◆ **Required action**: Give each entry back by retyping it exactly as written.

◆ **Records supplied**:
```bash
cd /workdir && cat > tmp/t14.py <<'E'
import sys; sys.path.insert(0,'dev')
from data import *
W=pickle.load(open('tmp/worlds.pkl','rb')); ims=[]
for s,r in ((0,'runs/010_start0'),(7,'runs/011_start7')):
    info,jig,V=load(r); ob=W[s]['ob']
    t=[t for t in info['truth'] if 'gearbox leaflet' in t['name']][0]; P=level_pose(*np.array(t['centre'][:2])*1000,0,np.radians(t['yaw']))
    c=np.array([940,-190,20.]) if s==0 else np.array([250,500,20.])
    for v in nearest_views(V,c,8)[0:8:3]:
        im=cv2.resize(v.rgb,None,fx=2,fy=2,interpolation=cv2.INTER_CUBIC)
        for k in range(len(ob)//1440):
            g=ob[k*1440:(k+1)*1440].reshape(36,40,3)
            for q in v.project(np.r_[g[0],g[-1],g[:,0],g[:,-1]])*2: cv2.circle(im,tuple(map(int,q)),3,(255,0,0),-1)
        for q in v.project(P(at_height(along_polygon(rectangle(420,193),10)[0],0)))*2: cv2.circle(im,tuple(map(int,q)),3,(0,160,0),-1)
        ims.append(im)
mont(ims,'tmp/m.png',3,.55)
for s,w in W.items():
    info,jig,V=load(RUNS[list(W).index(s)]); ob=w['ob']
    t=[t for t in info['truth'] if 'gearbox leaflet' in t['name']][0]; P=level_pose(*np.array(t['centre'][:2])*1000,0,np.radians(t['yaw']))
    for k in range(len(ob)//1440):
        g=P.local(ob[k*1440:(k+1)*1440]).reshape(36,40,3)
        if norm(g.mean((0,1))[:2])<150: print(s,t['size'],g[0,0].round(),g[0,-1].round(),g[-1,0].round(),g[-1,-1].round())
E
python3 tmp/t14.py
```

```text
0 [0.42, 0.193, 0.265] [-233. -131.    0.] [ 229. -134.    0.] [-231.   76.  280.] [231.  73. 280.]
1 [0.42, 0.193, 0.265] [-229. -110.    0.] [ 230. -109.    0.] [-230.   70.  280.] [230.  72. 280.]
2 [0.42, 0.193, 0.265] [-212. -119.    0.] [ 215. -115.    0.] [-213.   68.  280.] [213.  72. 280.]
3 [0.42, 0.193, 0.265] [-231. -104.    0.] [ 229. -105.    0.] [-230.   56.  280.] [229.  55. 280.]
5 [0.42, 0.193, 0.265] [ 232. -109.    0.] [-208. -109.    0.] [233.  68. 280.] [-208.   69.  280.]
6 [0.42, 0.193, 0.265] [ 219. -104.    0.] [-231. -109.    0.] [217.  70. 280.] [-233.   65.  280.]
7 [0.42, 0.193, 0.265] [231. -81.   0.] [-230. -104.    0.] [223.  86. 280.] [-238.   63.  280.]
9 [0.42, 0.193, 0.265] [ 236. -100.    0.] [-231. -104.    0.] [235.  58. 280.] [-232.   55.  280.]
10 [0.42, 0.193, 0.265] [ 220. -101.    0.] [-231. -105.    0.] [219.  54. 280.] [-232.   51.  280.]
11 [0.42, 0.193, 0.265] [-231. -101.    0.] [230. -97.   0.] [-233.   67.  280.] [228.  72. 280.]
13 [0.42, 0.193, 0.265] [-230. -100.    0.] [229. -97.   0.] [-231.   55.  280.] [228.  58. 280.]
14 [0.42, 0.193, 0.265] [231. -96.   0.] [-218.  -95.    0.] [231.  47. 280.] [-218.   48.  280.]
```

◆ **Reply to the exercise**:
```bash
cd /workdir && cat > tmp/t14.py <<'E'
import sys; sys.path.insert(0,'dev')
from data import *
W=pickle.load(open('tmp/worlds.pkl','rb')); ims=[]
for s,r in ((0,'runs/010_start0'),(7,'runs/011_start7')):
    info,jig,V=load(r); ob=W[s]['ob']
    t=[t for t in info['truth'] if 'gearbox leaflet' in t['name']][0]; P=level_pose(*np.array(t['centre'][:2])*1000,0,np.radians(t['yaw']))
    c=np.array([940,-190,20.]) if s==0 else np.array([250,500,20.])
    for v in nearest_views(V,c,8)[0:8:3]:
        im=cv2.resize(v.rgb,None,fx=2,fy=2,interpolation=cv2.INTER_CUBIC)
        for k in range(len(ob)//1440):
            g=ob[k*1440:(k+1)*1440].reshape(36,40,3)
            for q in v.project(np.r_[g[0],g[-1],g[:,0],g[:,-1]])*2: cv2.circle(im,tuple(map(int,q)),3,(255,0,0),-1)
        for q in v.project(P(at_height(along_polygon(rectangle(420,193),10)[0],0)))*2: cv2.circle(im,tuple(map(int,q)),3,(0,160,0),-1)
        ims.append(im)
mont(ims,'tmp/m.png',3,.55)
for s,w in W.items():
    info,jig,V=load(RUNS[list(W).index(s)]); ob=w['ob']
    t=[t for t in info['truth'] if 'gearbox leaflet' in t['name']][0]; P=level_pose(*np.array(t['centre'][:2])*1000,0,np.radians(t['yaw']))
    for k in range(len(ob)//1440):
        g=P.local(ob[k*1440:(k+1)*1440]).reshape(36,40,3)
        if norm(g.mean((0,1))[:2])<150: print(s,t['size'],g[0,0].round(),g[0,-1].round(),g[-1,0].round(),g[-1,-1].round())
E
python3 tmp/t14.py
```

```text
0 [0.42, 0.193, 0.265] [-233. -131.    0.] [ 229. -134.    0.] [-231.   76.  280.] [231.  73. 280.]
1 [0.42, 0.193, 0.265] [-229. -110.    0.] [ 230. -109.    0.] [-230.   70.  280.] [230.  72. 280.]
2 [0.42, 0.193, 0.265] [-212. -119.    0.] [ 215. -115.    0.] [-213.   68.  280.] [213.  72. 280.]
3 [0.42, 0.193, 0.265] [-231. -104.    0.] [ 229. -105.    0.] [-230.   56.  280.] [229.  55. 280.]
5 [0.42, 0.193, 0.265] [ 232. -109.    0.] [-208. -109.    0.] [233.  68. 280.] [-208.   69.  280.]
6 [0.42, 0.193, 0.265] [ 219. -104.    0.] [-231. -109.    0.] [217.  70. 280.] [-233.   65.  280.]
7 [0.42, 0.193, 0.265] [231. -81.   0.] [-230. -104.    0.] [223.  86. 280.] [-238.   63.  280.]
9 [0.42, 0.193, 0.265] [ 236. -100.    0.] [-231. -104.    0.] [235.  58. 280.] [-232.   55.  280.]
10 [0.42, 0.193, 0.265] [ 220. -101.    0.] [-231. -105.    0.] [219.  54. 280.] [-232.   51.  280.]
11 [0.42, 0.193, 0.265] [-231. -101.    0.] [230. -97.   0.] [-233.   67.  280.] [228.  72. 280.]
13 [0.42, 0.193, 0.265] [-230. -100.    0.] [229. -97.   0.] [-231.   55.  280.] [228.  58. 280.]
14 [0.42, 0.193, 0.265] [231. -96.   0.] [-218.  -95.    0.] [231.  47. 280.] [-218.   48.  280.]
```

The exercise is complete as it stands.